Let’s take a hypothetical figure of 100,000 hectares per year. After 10 years we would have one million hectares of new forests and these would be trucking along earning about 20 million tonnes of carbon credits each year. This would make a sizable dent in our overall net emissions, but would not get us anywhere near zero net emissions.

To put things in perspective, New Zealand’s gross emissions of carbon-dioxide equivalence are around 80 million tonnes per annum. About half of this is long-lived carbon dioxide itself. The remainder is based on equivalence calculations for methane and nitrous oxide.

From a national perspective, one of the problems with 28-year rotation radiate pine is that these trees will only earn credits for 17 years. For the 11 years from year-18 to year-28 the trees are still growing, but neither earning new credits nor incurring new liabilities. So, after 17 years we have to plant more new forests on additional farmland just to keep up the existing flow of credits needed for elsewhere in the economy. It requires running fast to stand still.

Once 28 years have passed, then if the trees are harvested, there will be a liability attached to the land of around 340 tonnes of carbon-dioxide equivalence. To avoid payment of the liability, the land must be replanted in another rotation of forestry. But I emphasise this replanted forest, being second rotation, earns no further credits.

Hence, if we are to move to anywhere near a zero-carbon lifestyle, and unless we can totally eliminate use of fossil fuels, then the forests must continue marching across the landscape, like the mythical triffids of the John Wyndham classic.

So, is there a counter argument as to why the above scenario is alarmist?

The counter argument can only be that new technologies will come to the rescue. Supposedly, we will rely on solar, wind and geothermal, combined with new battery technology, to transform our economy. At that point the march across the landscape can stop.

Actually, the scenario that I have drawn above has already allowed for these technologies coming substantially to the rescue. Without them, the march of the pine trees across the landscape will need to be much greater than 100,000 hectares per year.

Even with policies that are well thought out, there are always prospects of unintended consequences. With carbon trading, there will be substantial windfall gains for people who own non-dairy pastoral land and sell it for forestry. We are seeing that already.

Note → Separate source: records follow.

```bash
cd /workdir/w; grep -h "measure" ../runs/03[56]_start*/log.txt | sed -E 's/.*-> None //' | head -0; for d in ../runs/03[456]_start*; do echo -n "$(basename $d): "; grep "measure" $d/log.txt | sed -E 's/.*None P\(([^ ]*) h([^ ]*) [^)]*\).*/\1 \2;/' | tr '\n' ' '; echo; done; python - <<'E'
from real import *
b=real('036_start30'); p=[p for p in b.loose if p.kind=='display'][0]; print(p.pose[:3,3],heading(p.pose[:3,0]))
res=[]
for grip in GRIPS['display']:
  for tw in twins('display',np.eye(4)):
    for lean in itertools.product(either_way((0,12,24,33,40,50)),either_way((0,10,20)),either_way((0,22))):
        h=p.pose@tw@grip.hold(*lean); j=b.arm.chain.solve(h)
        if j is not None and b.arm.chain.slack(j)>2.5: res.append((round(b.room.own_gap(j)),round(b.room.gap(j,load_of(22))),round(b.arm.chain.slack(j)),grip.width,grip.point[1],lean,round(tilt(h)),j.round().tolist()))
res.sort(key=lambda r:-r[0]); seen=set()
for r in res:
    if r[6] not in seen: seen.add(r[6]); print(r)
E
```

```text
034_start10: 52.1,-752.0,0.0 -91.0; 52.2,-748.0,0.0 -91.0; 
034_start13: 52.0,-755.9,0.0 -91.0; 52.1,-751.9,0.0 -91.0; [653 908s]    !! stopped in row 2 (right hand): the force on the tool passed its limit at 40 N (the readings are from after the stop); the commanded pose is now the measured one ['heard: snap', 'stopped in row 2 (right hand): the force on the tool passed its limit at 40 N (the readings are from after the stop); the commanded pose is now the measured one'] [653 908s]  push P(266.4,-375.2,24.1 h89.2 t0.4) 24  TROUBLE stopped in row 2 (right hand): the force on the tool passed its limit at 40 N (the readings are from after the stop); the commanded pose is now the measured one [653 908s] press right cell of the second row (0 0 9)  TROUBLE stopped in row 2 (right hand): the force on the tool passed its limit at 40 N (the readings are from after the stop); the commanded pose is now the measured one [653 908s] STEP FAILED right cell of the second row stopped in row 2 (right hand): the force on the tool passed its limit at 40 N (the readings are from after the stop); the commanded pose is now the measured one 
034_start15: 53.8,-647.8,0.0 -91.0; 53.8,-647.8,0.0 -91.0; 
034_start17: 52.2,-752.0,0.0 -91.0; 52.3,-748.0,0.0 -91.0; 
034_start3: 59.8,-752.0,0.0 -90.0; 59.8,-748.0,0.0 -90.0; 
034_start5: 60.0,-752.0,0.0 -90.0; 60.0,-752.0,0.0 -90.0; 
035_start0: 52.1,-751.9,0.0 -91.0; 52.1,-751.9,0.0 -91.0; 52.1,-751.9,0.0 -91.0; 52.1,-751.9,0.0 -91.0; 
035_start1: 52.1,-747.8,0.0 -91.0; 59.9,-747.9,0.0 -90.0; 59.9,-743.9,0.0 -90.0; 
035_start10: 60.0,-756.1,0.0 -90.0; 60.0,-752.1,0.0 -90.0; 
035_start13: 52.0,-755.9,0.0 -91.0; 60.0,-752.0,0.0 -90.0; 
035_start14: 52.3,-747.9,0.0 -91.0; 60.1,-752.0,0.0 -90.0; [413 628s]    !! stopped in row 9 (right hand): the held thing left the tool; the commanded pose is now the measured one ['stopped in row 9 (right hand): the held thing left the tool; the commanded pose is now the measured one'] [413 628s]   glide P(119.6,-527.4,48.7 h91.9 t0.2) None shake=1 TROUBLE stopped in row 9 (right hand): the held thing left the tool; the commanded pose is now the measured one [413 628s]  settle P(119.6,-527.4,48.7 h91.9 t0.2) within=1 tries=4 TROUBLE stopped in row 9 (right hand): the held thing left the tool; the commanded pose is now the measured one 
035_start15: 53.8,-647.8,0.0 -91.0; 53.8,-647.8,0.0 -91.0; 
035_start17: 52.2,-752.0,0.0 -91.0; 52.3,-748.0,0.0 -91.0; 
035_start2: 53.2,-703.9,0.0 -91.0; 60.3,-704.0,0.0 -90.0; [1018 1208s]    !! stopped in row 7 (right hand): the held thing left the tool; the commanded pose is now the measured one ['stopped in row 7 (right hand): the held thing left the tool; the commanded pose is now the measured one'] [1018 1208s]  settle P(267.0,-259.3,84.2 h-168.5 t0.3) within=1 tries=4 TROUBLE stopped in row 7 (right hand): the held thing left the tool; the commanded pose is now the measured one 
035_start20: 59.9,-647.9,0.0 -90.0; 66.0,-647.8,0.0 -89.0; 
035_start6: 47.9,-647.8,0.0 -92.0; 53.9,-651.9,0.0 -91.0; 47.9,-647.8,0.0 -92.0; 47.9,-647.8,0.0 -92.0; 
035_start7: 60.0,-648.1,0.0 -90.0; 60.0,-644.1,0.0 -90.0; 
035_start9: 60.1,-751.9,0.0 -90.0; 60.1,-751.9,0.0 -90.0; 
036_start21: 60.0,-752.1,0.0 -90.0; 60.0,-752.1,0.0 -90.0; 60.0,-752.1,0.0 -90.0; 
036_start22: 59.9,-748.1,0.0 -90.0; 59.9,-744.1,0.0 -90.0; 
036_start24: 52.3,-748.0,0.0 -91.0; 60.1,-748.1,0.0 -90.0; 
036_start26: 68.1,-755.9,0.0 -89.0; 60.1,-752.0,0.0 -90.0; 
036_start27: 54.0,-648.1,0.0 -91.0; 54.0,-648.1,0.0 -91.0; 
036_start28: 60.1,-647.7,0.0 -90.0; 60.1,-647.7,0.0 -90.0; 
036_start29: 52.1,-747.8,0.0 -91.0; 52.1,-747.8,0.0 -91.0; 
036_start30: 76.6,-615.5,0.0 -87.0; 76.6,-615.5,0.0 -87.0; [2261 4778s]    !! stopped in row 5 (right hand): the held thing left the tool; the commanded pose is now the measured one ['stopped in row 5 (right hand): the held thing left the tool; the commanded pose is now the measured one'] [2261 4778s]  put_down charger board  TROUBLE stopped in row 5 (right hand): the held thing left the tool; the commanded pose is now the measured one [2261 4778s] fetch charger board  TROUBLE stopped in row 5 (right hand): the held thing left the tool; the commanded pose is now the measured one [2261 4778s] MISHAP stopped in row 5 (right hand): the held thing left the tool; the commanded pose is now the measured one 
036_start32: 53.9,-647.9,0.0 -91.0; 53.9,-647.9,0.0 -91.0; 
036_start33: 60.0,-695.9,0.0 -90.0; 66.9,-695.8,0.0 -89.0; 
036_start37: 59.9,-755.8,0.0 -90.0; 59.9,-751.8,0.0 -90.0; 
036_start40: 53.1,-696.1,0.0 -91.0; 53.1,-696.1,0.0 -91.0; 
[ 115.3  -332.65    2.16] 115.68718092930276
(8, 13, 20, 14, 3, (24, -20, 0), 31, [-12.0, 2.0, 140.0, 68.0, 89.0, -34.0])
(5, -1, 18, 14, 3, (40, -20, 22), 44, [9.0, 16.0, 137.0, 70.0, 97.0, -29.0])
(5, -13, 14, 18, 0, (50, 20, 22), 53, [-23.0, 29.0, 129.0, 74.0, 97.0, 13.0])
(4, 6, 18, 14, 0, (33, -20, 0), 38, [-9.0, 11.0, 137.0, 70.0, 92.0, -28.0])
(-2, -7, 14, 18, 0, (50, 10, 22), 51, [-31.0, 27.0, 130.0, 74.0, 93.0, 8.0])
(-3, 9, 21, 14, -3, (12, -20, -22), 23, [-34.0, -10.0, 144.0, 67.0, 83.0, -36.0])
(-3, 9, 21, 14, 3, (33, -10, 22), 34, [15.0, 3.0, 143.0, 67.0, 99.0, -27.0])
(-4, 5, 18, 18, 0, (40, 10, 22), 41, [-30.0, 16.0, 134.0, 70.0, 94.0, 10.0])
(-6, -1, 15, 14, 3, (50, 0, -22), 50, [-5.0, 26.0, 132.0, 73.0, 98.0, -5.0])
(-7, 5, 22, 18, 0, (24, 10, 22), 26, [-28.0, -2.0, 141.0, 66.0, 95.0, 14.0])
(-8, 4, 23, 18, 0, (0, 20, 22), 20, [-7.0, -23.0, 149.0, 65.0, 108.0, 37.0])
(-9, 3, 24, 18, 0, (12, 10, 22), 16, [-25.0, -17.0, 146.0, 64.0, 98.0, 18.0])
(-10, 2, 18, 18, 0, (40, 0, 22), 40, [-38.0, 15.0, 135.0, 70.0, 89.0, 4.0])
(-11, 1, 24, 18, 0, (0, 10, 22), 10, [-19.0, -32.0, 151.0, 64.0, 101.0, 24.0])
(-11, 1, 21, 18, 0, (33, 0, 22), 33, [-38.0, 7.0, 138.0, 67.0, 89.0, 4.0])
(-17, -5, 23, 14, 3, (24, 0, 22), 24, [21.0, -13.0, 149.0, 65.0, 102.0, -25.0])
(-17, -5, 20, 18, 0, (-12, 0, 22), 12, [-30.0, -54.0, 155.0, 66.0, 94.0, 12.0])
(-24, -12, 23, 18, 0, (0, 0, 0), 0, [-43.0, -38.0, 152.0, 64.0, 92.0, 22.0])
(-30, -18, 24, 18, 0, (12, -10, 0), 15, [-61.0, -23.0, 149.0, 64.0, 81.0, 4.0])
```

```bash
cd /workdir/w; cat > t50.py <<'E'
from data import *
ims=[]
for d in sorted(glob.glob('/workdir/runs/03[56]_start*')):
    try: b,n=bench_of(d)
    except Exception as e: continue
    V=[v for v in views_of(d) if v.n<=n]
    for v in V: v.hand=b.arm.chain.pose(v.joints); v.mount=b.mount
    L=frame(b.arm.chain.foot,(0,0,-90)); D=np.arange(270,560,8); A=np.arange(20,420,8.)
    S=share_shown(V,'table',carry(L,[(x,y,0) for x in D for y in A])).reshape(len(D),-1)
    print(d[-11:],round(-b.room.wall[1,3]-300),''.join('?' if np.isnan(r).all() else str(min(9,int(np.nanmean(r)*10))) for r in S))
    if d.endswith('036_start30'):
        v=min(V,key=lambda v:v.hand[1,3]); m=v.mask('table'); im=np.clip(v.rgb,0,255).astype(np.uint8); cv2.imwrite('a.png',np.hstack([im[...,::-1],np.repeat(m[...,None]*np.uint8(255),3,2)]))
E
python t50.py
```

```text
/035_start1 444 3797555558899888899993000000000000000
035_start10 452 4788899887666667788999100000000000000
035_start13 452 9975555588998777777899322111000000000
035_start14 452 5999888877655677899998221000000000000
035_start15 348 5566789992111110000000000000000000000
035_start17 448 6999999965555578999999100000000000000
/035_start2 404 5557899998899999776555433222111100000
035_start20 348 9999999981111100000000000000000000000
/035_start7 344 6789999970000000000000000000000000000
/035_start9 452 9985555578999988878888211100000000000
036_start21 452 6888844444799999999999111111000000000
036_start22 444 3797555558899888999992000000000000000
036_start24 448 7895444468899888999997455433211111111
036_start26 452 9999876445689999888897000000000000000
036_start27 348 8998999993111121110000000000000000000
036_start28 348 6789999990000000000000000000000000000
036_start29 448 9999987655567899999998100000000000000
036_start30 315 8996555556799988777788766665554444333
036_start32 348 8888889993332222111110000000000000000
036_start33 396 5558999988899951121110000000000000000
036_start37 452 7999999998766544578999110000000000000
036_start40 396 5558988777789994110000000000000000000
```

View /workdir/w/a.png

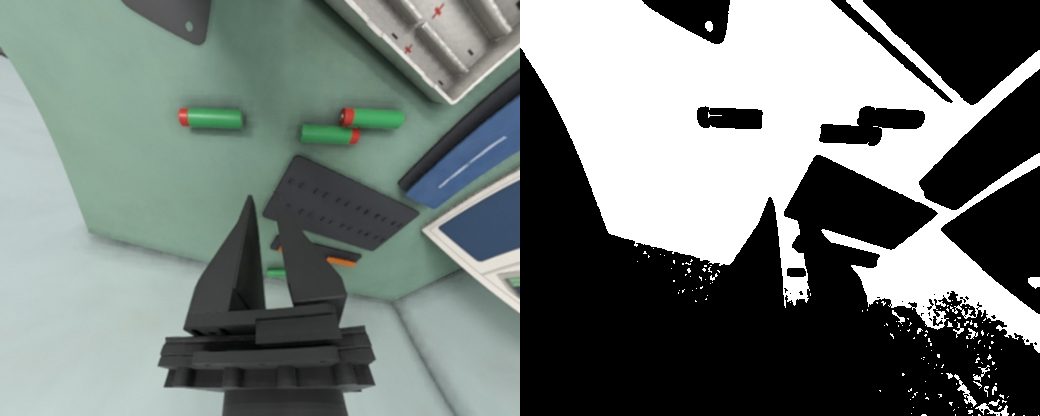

The reason I exclude dairy-land is that dairy economics are sufficiently strong that dairy-land values will provide a buttress against forestry. The forestry will go predominantly on sheep and beef land, although there will be exceptions.

Right now, when non-dairy pastoral land comes on the market there are multiple forestry buyers competing for it. This is particularly the case for land within 70km of a port. The likelihood is that competition for this land can only increase.

In previous articles, I have focused on the role of international investors because they have the scale and financial power to make big decisions quickly with implications that become irrevocable. However, the landscape transformation issue goes well beyond international investors.

If there is a key difference between ‘50 Shades of Green’ folk and the Government, it is that ‘50 Shades’ is looking forward while the Government is relying on rear-mirror statistics.

Right now, the Government has a tiger by the tail.


About Keith Woodford

Keith Woodford is an independent consultant, based in New Zealand, who works internationally on agri-food systems and rural development projects. He holds honorary positions as Professor of Agri-Food Systems at Lincoln University, New Zealand, and as Senior Research Fellow at the Contemporary China Research Centre at Victoria University, Wellington.
This entry was posted in carbon farming, forestry, greenhouse gases, Meat Industry. Bookmark the permalink.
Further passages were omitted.